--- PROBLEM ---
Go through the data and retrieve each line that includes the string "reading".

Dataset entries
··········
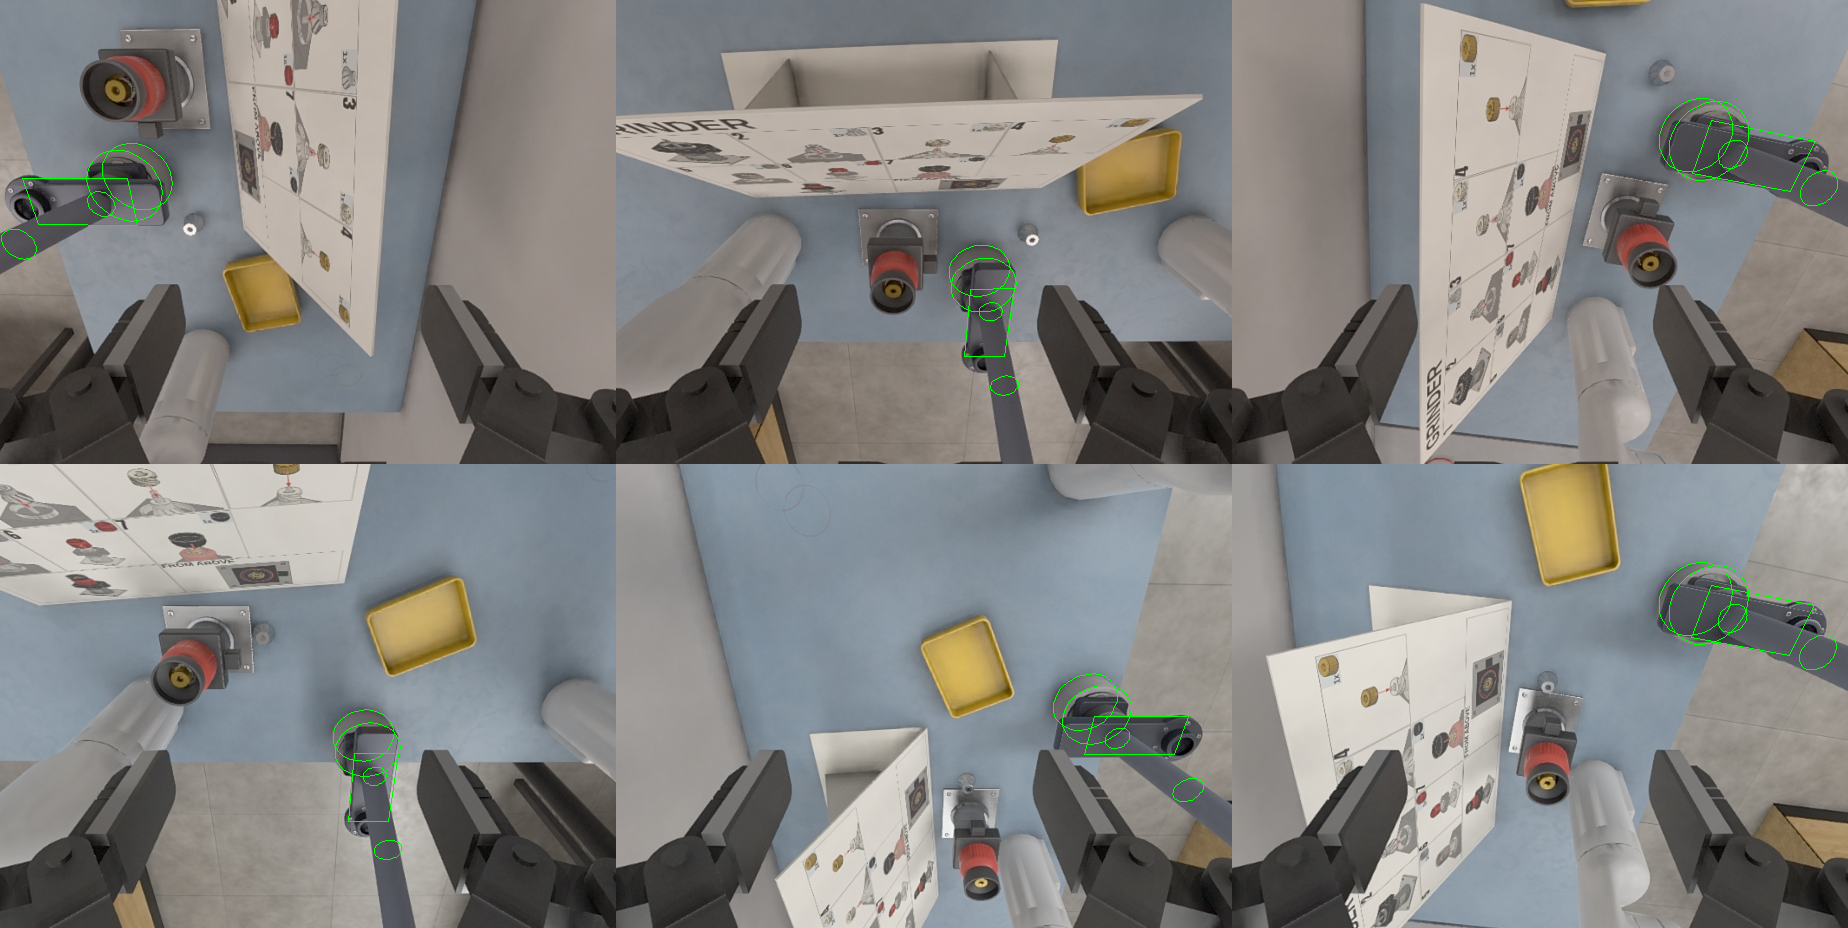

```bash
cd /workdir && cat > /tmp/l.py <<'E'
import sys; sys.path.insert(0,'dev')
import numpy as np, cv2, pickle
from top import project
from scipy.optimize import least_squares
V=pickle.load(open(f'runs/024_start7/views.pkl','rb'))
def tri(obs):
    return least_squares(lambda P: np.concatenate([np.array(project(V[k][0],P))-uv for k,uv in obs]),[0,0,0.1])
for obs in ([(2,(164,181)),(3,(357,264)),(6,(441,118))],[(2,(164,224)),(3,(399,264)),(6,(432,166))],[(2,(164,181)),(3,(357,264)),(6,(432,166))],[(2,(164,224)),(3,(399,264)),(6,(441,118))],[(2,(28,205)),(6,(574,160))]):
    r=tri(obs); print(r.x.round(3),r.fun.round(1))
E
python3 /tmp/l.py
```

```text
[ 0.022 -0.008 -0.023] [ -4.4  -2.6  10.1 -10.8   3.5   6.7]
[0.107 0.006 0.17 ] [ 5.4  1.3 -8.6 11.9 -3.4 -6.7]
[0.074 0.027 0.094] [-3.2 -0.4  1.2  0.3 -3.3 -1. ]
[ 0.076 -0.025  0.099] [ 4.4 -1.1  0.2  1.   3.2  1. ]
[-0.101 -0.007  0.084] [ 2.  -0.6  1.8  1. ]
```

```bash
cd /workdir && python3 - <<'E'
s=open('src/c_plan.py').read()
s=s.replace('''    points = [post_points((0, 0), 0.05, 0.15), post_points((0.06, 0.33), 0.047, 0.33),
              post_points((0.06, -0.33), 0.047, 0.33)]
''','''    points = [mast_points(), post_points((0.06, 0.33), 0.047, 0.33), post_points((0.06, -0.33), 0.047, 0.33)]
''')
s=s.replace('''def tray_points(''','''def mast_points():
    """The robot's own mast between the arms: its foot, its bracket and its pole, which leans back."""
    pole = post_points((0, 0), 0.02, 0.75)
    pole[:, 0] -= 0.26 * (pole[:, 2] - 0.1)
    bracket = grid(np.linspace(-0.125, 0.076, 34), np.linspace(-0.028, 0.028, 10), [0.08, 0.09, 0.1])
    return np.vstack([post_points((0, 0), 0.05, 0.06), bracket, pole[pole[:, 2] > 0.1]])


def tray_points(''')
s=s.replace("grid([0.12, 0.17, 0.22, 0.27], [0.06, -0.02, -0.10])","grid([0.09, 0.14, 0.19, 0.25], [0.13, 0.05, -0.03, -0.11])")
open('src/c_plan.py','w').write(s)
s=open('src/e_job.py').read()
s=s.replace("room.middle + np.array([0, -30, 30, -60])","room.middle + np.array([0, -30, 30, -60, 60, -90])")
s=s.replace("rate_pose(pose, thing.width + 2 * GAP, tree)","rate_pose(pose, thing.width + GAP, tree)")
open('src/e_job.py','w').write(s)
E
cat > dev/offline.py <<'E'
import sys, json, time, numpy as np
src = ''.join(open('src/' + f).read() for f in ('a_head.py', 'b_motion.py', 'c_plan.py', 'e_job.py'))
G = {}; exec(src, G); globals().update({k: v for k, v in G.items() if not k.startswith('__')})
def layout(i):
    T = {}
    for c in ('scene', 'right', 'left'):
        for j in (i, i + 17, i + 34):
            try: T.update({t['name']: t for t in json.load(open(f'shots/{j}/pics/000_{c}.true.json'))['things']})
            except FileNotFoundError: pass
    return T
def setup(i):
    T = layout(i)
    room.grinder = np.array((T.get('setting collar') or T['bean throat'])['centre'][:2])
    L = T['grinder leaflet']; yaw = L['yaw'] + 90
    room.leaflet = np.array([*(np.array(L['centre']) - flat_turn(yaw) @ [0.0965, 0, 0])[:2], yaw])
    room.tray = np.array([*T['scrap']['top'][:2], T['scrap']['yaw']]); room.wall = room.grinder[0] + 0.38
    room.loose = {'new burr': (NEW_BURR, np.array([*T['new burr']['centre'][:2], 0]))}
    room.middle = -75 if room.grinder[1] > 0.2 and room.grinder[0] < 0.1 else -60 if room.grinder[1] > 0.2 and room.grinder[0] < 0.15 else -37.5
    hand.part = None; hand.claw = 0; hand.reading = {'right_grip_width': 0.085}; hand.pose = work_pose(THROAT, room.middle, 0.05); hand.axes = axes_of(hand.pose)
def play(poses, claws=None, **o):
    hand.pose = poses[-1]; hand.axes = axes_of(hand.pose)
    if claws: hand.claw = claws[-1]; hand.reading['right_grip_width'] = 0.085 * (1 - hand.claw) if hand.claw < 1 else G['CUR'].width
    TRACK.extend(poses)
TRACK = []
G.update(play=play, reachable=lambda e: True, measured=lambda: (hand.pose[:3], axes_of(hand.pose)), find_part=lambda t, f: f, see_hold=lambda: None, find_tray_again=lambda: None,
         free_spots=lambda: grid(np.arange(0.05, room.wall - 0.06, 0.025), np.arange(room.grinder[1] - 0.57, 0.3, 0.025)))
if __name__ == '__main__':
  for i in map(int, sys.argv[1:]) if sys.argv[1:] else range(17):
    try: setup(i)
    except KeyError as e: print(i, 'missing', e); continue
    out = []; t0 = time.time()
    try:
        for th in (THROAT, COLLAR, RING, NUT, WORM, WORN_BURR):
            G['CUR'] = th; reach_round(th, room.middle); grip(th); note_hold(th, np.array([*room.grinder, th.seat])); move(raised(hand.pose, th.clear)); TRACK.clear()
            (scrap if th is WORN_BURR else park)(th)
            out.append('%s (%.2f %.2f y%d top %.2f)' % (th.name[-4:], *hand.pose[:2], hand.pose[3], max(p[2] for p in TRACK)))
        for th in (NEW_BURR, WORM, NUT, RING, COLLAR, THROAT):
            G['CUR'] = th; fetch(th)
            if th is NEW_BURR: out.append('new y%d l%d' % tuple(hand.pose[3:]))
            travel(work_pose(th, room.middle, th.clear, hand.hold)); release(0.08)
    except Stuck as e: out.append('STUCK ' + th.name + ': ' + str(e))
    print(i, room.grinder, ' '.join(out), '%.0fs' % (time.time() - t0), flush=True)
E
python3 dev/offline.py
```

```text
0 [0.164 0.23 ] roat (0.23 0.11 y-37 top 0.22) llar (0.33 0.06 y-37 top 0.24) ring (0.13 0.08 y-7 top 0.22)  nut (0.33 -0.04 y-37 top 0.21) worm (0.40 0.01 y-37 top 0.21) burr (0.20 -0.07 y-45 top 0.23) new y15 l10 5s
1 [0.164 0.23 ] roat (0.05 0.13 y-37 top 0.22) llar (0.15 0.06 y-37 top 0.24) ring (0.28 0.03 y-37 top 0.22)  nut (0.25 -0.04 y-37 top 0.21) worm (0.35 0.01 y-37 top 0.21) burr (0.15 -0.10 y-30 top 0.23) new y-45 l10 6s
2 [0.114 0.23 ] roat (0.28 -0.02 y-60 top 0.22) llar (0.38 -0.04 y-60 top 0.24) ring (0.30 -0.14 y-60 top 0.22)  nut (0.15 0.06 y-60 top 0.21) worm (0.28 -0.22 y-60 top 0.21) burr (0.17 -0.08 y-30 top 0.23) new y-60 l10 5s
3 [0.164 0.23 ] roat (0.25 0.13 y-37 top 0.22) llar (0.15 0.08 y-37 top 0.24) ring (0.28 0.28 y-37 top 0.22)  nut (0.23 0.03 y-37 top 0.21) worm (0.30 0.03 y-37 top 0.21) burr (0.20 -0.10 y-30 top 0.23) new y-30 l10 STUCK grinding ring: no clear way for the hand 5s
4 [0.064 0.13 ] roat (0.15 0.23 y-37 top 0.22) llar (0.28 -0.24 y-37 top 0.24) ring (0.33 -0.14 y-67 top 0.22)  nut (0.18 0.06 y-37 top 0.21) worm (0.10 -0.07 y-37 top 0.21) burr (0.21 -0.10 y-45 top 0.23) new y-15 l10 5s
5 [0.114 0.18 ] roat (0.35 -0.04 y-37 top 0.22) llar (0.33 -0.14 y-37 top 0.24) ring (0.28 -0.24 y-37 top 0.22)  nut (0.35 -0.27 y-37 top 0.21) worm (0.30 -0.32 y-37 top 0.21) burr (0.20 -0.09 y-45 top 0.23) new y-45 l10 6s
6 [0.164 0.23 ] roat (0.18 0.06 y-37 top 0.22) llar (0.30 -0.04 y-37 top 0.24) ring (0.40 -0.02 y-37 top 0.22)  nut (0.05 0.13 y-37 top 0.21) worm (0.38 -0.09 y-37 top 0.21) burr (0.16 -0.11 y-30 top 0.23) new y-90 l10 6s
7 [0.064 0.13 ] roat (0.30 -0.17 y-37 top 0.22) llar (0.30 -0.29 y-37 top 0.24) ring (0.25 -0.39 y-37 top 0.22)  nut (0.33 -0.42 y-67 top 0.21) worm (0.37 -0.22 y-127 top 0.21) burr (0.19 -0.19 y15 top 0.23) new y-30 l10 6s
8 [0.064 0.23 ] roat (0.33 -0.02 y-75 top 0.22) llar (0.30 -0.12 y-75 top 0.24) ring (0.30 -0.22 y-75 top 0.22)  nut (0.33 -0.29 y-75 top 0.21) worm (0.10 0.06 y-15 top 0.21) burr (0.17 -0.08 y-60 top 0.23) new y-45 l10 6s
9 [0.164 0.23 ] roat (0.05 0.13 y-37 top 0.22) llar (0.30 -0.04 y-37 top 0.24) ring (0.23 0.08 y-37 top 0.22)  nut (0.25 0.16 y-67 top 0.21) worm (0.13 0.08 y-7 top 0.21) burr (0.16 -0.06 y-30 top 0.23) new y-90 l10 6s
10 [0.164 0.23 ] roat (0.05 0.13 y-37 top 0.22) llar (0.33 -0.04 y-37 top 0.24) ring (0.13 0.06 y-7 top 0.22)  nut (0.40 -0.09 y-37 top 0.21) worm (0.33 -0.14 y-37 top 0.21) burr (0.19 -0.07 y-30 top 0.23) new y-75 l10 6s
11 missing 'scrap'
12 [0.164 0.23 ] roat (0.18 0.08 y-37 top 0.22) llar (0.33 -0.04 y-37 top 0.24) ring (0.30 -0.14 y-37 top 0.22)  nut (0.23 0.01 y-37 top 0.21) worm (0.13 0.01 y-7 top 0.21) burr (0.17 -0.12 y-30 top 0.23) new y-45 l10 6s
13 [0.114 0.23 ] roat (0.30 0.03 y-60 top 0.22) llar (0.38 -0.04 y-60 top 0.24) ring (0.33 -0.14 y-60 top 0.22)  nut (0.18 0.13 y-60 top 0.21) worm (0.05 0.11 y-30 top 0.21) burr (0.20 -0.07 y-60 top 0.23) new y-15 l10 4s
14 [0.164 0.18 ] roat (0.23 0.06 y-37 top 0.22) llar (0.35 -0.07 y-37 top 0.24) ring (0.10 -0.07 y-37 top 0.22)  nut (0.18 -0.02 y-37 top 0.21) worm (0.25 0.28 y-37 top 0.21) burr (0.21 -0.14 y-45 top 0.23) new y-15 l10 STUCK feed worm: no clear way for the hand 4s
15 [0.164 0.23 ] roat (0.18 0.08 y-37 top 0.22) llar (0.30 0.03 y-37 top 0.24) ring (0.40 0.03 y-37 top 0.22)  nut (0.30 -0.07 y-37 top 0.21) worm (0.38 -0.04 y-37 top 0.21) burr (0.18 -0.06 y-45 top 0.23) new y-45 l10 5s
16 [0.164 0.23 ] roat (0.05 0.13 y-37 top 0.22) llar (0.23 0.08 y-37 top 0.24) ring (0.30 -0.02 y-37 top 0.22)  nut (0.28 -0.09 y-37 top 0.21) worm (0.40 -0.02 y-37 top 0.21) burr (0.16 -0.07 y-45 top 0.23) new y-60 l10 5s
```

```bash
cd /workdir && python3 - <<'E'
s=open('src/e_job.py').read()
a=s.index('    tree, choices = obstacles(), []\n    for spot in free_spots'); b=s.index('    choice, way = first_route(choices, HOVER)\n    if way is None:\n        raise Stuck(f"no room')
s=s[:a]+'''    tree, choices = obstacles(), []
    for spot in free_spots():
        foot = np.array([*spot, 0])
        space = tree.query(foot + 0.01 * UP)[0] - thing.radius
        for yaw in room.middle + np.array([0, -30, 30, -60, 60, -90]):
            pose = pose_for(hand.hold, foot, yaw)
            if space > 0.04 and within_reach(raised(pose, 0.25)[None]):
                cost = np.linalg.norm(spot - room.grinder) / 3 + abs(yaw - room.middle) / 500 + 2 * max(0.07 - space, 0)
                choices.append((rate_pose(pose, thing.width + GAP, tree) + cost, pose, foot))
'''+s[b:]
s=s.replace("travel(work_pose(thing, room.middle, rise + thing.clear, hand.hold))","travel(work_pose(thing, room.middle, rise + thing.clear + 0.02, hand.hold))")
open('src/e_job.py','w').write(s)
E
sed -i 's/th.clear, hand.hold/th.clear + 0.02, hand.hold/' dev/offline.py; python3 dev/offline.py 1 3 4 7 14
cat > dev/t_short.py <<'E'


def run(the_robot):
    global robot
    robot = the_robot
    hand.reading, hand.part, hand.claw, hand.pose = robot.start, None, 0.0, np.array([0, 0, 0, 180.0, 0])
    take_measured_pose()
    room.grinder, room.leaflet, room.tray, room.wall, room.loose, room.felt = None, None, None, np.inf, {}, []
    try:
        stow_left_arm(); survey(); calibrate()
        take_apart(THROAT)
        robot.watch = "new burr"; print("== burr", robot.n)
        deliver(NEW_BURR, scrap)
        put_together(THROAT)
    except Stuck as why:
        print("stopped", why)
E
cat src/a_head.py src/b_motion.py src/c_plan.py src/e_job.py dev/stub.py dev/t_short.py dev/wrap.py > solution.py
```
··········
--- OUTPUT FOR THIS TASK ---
    hand.part = None; hand.claw = 0; hand.reading = {'right_grip_width': 0.085}; hand.pose = work_pose(THROAT, room.middle, 0.05); hand.axes = axes_of(hand.pose)
    if claws: hand.claw = claws[-1]; hand.reading['right_grip_width'] = 0.085 * (1 - hand.claw) if hand.claw < 1 else G['CUR'].width
    hand.reading, hand.part, hand.claw, hand.pose = robot.start, None, 0.0, np.array([0, 0, 0, 180.0, 0])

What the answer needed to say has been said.